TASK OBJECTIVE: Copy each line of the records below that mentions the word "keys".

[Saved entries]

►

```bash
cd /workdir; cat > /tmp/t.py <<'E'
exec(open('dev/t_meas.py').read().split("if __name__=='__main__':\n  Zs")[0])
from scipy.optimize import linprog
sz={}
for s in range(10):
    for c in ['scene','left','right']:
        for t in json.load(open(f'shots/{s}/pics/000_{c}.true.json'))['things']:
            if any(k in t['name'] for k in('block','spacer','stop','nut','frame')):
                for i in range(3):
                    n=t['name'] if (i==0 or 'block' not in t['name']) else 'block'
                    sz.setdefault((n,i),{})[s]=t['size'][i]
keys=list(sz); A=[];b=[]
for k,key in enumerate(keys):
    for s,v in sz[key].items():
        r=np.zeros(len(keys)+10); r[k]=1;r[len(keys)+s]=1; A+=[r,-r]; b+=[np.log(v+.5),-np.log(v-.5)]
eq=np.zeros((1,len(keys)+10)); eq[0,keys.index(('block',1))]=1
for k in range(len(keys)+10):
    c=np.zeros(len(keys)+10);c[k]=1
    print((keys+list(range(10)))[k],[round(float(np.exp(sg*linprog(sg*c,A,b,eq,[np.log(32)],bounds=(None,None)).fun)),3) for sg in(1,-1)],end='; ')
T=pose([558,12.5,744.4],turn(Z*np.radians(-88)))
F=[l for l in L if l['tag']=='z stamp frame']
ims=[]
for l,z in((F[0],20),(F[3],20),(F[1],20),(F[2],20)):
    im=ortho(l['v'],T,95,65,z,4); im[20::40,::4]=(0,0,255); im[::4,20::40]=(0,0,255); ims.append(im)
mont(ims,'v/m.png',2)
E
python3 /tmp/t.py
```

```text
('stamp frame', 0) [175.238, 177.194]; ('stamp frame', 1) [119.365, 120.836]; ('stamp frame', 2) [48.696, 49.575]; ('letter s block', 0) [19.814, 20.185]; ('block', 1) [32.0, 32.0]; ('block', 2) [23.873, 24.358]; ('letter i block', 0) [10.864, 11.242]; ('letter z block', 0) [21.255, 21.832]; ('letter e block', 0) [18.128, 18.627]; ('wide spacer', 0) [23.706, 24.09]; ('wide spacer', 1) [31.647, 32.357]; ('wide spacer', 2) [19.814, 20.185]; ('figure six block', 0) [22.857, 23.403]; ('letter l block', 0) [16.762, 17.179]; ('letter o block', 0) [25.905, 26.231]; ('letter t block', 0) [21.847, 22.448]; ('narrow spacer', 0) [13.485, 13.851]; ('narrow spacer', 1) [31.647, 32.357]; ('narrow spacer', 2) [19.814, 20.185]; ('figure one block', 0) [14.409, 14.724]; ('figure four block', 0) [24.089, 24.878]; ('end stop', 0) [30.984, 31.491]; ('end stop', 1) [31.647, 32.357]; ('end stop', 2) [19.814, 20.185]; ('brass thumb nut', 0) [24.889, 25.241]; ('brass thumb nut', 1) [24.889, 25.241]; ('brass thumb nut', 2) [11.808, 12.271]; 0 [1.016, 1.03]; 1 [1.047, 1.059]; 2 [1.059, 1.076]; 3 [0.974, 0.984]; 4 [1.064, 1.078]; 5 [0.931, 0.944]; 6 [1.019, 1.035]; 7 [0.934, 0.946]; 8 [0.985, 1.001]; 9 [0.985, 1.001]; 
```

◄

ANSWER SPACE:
keys=list(sz); A=[];b=[]
for k,key in enumerate(keys):
        r=np.zeros(len(keys)+10); r[k]=1;r[len(keys)+s]=1; A+=[r,-r]; b+=[np.log(v+.5),-np.log(v-.5)]
eq=np.zeros((1,len(keys)+10)); eq[0,keys.index(('block',1))]=1
for k in range(len(keys)+10):
    c=np.zeros(len(keys)+10);c[k]=1
    print((keys+list(range(10)))[k],[round(float(np.exp(sg*linprog(sg*c,A,b,eq,[np.log(32)],bounds=(None,None)).fun)),3) for sg in(1,-1)],end='; ')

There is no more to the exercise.